Ainsi, l'équation suivante a été créée : si vous pensez que les implantations sont un obstacle à la paix, de votre point de vue, l'événement n'est pas le fait de jeunes des collines ou d'extrémistes qu'il faut arrêter, mais la division en deux États. Et si vous croyez en la nécessité d'un Grand Israël à tout prix, vous êtes tenu de vous aligner et d'être d'accord avec tout ce qui se passe sur le terrain, pour la cause. Mais la plupart des citoyens israéliens ne veulent pas d'un État palestinien, c'est un fait. Et à l'inverse, ces mêmes citoyens ne soutiennent absolument pas la violence débridée contre les Palestiniens.

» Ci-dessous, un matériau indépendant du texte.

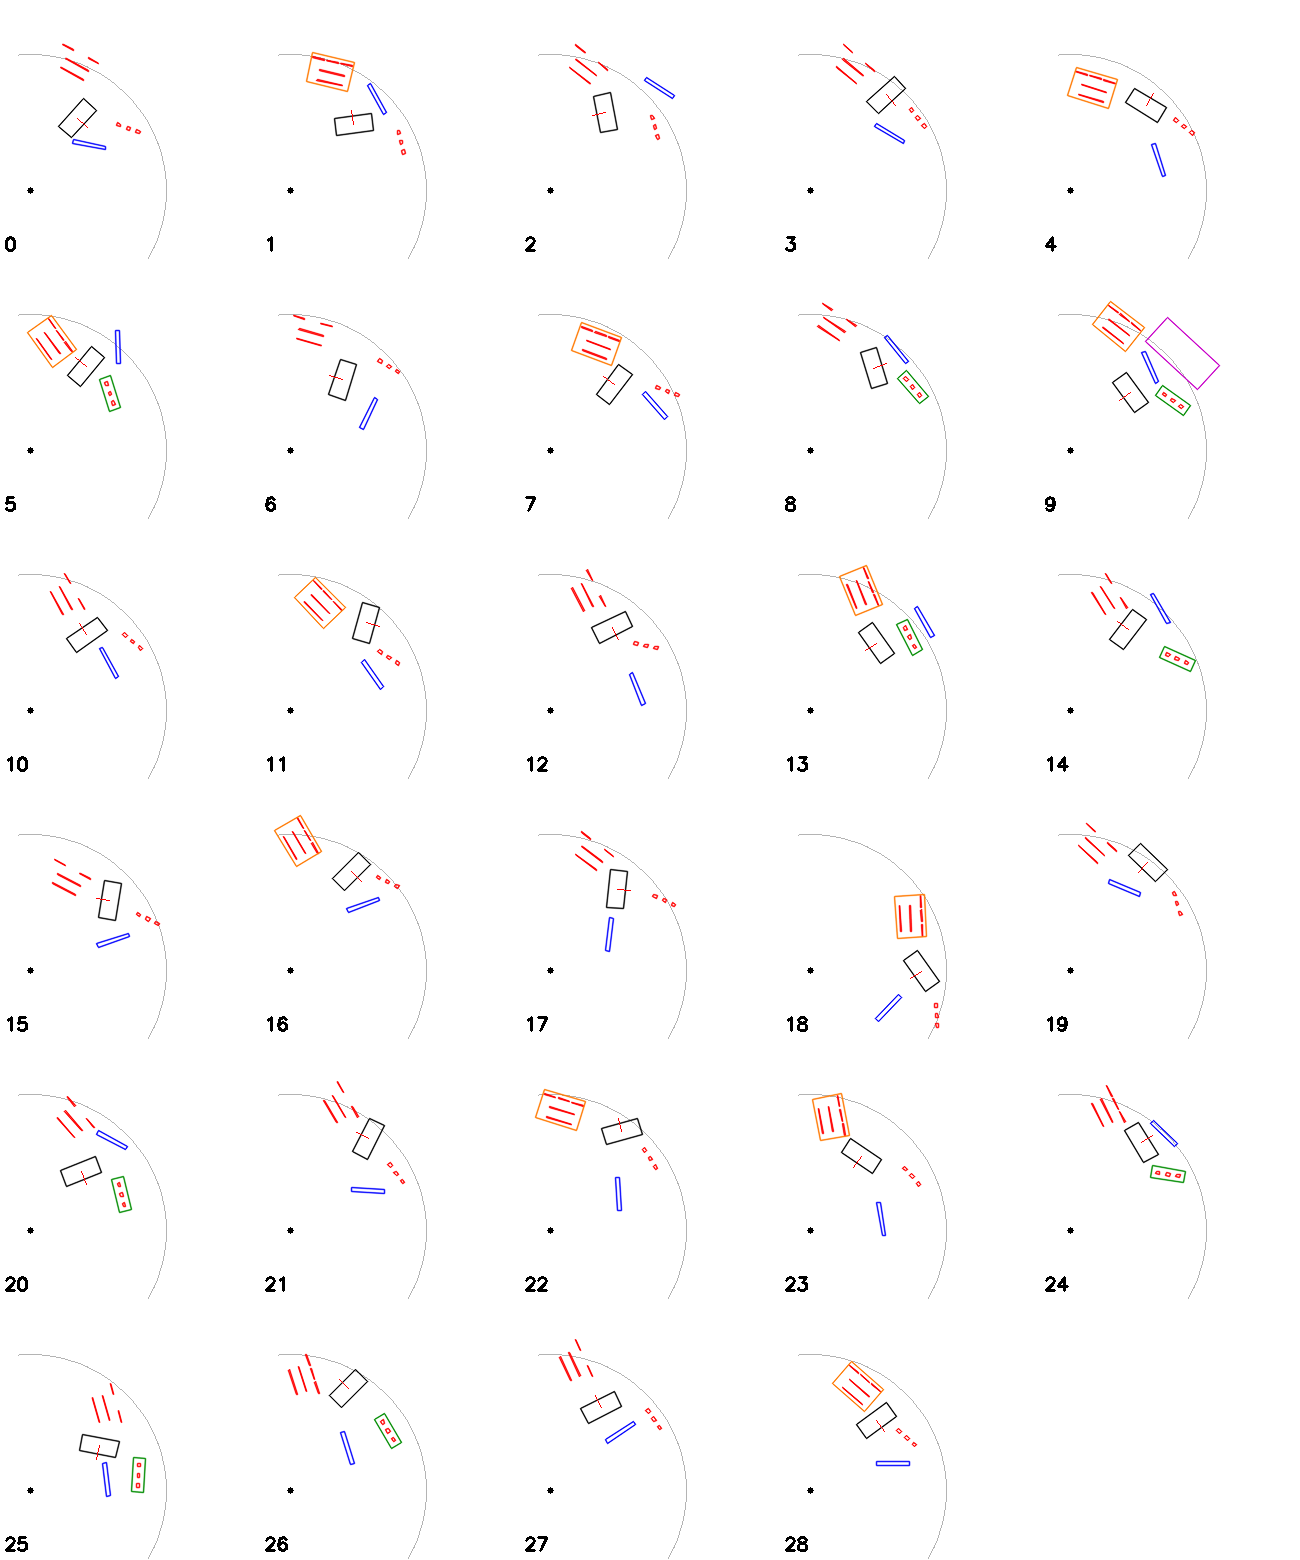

Comment répondre à cette majorité ? En veillant à ce qu'il y ait une représentation pour ces citoyens qui ne veulent pas d'un État palestinien, mais qui exigent l'ordre et le contrôle absolu de Tsahal sur le terrain.

Toute tentative de pousser le public à un choix « soit l'un, soit l'autre » aboutira à un résultat que vous ne voulez pas, c'est pourquoi une séparation claire doit être créée entre les deux discussions. Vous voulez vous séparer des Palestiniens ? Commencez par convaincre le public de la manière dont cela mènera à la sécurité. Cela n'a rien à voir avec le fait que la souveraineté israélienne en Judée-Samarie exige la loi et l'ordre. Et que les éléments radicaux doivent être freinés. Et cela n'a certainement rien à voir avec le fait que des randonneurs soient attaqués. Tant que vous n'êtes pas disposé à mener cette discussion séparément, vous faites partie du problème.